EI328 Final Project Review (II)
A further step of this project is to implement Min-Max Modular Neural Network with parallel computing, which makes use of Liblinear library as the basic classifier.
We use Java multi-threading to solve this problem, and create a class called MinMax (./src/MinMax.java) to accomplish task 2 and task 3. At first, the main thread (a static method called by main) generates all the working threads (MinMax objects) after some requisite initializations. Then main_thread decomposes sub-problems (either randomly in task 2, or in light of prior knowledge in task 3) and puts them into a BlockingQueue called probBuf, while the working threads at the same time take sub-problems from probBuf, use Liblinear to generate models and put models into another queue called modBuf. After main_thread has provided all the sub-problems (as well as a sentinel), it will turn to modBuf, process the models generated by working threads (modify the thresholds) and put new models into another queue called newModBuf.

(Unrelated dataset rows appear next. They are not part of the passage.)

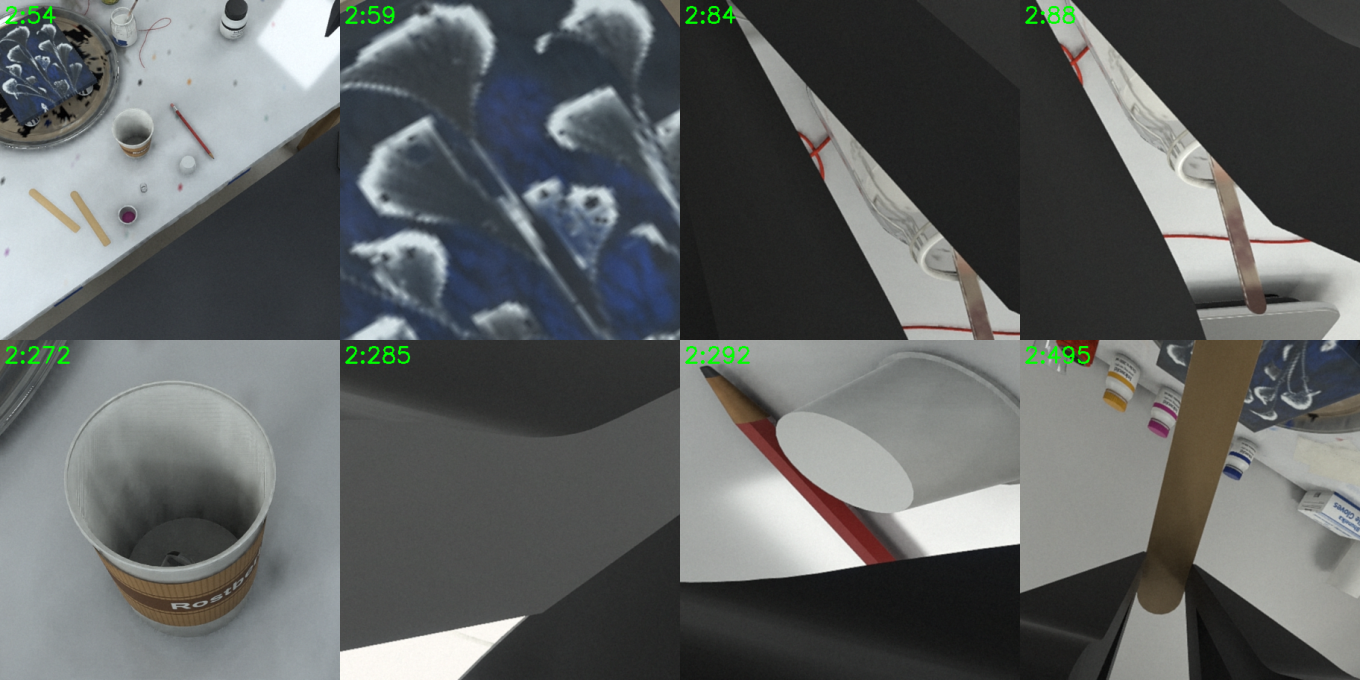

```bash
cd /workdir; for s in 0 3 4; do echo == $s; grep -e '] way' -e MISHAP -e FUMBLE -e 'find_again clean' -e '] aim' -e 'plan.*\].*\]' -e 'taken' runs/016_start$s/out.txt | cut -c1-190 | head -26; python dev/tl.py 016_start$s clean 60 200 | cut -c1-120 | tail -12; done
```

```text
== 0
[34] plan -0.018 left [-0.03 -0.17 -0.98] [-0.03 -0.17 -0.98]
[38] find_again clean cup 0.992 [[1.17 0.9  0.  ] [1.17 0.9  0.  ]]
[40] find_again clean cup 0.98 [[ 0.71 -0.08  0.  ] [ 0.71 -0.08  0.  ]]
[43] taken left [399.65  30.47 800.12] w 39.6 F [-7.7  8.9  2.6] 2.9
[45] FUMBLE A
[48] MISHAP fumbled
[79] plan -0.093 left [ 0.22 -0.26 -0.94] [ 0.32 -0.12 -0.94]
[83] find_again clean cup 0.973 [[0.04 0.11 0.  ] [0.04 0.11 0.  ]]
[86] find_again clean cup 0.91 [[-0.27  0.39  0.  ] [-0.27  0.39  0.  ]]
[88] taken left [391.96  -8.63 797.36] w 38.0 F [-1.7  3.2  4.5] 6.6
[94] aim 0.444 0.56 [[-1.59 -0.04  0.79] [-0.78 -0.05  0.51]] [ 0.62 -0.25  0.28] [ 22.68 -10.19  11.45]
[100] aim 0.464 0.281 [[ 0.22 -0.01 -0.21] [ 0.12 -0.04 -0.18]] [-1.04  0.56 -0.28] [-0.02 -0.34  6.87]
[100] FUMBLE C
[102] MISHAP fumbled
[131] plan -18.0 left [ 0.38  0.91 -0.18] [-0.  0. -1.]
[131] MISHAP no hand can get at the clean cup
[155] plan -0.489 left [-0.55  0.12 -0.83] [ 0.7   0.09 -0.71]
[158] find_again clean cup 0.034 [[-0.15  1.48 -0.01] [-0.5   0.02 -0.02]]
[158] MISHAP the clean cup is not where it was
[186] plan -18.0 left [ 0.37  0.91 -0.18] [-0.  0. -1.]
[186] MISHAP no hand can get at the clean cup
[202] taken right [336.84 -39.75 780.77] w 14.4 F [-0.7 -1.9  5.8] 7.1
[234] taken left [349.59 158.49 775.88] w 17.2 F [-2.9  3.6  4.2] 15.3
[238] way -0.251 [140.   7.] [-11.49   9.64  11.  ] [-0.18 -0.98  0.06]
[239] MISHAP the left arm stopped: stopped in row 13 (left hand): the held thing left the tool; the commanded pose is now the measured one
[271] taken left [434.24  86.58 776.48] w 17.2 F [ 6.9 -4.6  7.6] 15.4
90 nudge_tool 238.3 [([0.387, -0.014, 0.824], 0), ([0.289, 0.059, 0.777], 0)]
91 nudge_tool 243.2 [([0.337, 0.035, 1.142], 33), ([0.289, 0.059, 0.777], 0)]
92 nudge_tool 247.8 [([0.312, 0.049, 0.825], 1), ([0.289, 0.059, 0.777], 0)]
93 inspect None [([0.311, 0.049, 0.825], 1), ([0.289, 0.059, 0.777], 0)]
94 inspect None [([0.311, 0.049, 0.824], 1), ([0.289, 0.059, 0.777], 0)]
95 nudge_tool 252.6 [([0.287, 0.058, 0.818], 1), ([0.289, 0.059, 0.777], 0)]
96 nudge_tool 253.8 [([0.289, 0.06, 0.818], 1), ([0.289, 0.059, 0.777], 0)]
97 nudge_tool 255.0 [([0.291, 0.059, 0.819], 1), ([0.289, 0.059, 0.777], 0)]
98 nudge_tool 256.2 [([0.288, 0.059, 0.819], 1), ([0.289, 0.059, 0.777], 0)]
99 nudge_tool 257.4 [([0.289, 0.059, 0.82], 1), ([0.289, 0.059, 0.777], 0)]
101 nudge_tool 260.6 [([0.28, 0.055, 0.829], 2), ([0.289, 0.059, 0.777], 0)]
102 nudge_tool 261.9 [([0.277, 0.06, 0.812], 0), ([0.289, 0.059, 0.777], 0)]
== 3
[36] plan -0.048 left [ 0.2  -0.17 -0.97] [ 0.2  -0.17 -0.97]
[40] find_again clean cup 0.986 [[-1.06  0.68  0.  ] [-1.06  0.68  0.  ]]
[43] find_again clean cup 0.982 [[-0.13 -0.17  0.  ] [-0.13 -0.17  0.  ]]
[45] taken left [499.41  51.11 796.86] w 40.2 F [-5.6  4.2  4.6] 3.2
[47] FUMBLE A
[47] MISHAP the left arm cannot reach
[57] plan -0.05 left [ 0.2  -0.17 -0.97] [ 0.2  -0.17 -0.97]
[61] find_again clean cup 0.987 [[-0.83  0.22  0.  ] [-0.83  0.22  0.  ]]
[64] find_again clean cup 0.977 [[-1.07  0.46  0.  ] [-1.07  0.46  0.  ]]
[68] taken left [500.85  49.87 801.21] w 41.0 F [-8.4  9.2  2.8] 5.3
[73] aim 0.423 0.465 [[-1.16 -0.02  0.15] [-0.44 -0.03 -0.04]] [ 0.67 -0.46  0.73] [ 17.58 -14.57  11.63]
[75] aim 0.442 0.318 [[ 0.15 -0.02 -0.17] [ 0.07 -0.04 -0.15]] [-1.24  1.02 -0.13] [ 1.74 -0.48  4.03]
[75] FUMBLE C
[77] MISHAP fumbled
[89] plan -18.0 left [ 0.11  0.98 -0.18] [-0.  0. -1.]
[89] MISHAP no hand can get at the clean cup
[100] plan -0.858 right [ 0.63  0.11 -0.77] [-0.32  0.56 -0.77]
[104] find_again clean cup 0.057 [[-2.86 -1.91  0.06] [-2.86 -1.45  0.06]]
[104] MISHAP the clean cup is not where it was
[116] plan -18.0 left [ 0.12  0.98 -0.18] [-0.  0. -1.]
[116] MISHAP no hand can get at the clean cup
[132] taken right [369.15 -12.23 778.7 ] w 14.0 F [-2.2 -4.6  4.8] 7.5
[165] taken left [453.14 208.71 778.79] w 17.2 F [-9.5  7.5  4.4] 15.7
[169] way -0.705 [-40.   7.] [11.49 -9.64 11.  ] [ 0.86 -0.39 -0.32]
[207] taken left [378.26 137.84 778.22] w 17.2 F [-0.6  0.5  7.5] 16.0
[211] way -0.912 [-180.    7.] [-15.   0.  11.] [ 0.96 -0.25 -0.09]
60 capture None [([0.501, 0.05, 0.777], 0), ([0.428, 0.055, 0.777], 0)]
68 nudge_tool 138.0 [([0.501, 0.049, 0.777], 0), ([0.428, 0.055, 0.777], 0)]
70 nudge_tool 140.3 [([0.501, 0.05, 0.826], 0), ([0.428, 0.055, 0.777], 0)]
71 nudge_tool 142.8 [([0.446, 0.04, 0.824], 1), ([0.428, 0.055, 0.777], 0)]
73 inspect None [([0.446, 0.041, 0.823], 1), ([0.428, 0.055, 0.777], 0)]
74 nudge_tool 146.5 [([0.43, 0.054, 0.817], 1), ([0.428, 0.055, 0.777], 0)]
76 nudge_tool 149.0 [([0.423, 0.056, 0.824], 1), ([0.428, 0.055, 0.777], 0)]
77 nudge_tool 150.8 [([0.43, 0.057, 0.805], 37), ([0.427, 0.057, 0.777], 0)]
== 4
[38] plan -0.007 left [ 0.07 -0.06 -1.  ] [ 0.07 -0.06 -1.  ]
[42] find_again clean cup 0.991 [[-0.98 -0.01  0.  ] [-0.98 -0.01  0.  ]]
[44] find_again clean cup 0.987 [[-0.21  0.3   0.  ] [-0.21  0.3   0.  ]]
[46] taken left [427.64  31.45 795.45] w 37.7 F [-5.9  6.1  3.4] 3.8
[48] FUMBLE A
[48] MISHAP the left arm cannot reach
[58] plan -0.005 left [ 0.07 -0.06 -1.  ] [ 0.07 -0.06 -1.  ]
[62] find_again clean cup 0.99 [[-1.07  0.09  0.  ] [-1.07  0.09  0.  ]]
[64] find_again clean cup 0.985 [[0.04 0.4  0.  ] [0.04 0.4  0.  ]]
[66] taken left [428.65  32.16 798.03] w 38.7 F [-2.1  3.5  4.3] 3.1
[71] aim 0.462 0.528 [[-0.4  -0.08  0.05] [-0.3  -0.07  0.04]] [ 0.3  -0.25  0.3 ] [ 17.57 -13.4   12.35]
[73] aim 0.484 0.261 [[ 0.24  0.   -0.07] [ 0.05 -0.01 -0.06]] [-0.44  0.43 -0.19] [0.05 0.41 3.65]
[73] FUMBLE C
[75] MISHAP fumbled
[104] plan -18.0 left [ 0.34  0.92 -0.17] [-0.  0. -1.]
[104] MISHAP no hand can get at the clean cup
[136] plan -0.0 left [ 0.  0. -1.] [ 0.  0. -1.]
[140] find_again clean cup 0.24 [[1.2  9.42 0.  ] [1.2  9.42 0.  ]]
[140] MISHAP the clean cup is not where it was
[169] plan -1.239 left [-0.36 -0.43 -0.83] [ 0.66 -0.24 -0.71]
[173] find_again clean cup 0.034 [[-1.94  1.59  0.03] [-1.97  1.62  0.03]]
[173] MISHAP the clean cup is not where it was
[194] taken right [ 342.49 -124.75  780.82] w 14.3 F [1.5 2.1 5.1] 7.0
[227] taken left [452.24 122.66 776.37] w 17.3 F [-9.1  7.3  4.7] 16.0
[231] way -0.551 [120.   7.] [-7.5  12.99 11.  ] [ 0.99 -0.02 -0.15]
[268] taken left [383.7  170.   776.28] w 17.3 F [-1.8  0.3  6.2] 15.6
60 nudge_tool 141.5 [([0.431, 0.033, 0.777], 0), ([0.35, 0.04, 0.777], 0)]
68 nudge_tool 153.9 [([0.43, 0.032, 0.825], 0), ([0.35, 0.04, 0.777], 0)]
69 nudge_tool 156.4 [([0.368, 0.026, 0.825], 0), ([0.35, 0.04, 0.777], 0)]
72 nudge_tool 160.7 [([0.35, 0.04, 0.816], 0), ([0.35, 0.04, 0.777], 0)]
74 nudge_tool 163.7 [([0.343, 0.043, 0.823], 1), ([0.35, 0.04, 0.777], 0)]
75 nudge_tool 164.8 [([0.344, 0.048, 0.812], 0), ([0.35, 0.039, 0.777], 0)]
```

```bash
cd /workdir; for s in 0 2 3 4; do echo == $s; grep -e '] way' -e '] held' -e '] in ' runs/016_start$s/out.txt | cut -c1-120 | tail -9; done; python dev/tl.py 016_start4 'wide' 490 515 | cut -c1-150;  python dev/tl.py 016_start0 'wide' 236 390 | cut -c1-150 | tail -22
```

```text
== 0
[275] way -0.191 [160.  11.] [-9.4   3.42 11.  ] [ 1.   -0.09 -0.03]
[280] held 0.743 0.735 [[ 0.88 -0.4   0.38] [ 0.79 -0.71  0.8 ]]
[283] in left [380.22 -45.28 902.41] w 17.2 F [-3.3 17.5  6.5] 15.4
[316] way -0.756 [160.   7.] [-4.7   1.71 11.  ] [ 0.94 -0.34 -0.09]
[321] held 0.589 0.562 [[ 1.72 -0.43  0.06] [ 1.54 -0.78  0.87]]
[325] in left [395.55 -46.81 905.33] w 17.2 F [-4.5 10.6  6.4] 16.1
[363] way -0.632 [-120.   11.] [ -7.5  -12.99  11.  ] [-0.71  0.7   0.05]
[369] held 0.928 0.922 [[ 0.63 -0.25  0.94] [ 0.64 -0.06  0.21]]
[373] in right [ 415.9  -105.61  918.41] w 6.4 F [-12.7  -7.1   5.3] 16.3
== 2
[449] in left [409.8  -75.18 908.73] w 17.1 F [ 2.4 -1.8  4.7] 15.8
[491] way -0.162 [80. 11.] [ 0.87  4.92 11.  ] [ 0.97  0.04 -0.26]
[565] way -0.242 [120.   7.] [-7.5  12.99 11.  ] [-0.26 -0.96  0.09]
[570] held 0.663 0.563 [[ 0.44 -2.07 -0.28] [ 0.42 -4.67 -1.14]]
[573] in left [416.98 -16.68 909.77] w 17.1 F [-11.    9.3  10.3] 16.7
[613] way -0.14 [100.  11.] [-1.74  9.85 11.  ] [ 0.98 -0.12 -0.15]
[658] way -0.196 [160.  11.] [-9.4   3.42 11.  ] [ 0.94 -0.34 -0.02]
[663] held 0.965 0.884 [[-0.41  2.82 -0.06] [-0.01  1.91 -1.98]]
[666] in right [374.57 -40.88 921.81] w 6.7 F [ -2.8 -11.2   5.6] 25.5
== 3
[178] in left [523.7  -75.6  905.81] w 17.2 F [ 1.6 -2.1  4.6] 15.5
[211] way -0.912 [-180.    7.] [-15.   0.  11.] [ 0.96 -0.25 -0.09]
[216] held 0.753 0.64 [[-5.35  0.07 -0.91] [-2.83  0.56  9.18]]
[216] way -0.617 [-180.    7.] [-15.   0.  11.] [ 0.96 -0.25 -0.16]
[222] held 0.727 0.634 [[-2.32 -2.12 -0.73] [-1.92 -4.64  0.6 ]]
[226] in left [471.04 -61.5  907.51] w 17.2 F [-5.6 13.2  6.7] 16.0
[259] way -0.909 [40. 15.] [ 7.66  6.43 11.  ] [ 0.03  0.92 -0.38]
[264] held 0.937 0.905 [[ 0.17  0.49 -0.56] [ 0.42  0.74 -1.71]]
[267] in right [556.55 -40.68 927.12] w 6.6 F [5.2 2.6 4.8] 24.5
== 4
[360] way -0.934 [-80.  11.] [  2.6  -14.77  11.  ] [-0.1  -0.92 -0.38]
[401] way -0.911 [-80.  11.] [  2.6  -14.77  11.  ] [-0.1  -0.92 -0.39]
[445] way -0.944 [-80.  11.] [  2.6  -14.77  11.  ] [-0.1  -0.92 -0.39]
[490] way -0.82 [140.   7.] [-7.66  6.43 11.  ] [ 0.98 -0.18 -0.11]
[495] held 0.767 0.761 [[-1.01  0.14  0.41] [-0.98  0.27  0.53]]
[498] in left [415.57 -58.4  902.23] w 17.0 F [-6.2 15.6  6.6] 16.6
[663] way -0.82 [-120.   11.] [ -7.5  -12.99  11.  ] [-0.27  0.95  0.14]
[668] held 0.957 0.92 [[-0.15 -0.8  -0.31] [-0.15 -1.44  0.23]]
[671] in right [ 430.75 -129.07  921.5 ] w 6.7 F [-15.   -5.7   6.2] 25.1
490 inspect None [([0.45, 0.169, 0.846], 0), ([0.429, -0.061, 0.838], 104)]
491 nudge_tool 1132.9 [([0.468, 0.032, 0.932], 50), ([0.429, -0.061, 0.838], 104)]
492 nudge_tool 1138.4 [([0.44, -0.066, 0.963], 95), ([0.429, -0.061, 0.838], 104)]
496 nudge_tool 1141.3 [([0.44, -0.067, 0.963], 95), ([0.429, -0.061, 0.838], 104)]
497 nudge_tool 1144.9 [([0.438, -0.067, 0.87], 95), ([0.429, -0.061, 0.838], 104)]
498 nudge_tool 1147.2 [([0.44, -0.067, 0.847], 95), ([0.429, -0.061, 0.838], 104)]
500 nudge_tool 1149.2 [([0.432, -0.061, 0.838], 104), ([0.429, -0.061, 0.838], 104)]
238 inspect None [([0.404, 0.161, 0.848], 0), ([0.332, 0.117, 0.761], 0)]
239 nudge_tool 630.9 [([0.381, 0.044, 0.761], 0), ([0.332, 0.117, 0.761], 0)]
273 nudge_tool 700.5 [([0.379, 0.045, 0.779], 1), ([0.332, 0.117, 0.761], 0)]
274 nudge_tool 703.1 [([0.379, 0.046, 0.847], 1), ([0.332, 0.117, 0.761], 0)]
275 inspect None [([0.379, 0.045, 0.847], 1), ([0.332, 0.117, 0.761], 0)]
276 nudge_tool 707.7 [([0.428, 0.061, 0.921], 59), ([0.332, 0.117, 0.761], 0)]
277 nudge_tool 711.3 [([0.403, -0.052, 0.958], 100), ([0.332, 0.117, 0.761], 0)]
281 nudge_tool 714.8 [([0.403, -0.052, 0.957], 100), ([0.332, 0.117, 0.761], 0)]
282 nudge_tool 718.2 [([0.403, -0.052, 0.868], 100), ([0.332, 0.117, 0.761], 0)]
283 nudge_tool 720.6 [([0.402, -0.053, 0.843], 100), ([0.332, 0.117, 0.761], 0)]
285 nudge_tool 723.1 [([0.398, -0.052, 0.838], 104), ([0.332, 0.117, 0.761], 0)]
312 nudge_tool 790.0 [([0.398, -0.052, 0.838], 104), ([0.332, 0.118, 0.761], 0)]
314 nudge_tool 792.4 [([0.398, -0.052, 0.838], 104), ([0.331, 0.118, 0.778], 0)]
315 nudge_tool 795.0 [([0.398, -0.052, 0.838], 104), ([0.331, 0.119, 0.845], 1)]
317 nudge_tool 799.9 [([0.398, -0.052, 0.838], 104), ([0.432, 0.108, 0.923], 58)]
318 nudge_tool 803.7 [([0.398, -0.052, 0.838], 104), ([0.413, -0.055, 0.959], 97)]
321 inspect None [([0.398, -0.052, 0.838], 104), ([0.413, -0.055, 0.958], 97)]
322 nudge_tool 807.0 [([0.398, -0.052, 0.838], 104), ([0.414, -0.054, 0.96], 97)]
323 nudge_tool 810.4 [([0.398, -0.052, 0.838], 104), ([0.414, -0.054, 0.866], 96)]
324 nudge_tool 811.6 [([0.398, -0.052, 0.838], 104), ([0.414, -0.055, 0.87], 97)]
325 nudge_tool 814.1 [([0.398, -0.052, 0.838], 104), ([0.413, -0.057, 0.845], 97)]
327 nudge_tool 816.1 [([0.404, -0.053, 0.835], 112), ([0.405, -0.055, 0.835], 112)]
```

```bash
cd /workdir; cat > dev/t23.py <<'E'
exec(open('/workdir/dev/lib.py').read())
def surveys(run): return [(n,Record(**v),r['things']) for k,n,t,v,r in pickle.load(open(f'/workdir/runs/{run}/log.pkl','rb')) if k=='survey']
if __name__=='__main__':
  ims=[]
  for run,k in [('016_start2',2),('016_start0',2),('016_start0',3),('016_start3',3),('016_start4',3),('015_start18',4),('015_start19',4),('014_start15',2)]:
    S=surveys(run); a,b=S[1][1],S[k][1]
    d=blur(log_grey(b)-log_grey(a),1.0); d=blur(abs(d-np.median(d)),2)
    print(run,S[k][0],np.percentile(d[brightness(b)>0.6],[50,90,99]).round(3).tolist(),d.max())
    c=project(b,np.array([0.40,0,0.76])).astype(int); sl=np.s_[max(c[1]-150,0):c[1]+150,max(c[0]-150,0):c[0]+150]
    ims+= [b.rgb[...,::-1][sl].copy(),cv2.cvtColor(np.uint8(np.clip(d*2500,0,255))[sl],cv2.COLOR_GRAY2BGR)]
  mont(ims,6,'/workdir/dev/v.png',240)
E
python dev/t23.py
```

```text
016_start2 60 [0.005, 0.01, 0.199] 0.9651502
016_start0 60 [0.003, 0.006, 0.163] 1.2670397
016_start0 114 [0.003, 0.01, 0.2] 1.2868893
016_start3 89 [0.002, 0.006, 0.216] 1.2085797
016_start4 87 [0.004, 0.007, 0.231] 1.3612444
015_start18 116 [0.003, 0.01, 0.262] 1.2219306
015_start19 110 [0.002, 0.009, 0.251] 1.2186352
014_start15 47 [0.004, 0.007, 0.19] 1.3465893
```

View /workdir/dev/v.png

When all the working threads have finished training, they will release waitTask signals to main_thread, and when main_thread gets all such signals it will give its order by releasing another signals called nextTask. In this way, testing procedure starts, and working threads repeatedly extract models from newModBuf and repeatedly revise minResult until newModBuf is empty. After that, main_thread will do the "maximization" to consummate the classification.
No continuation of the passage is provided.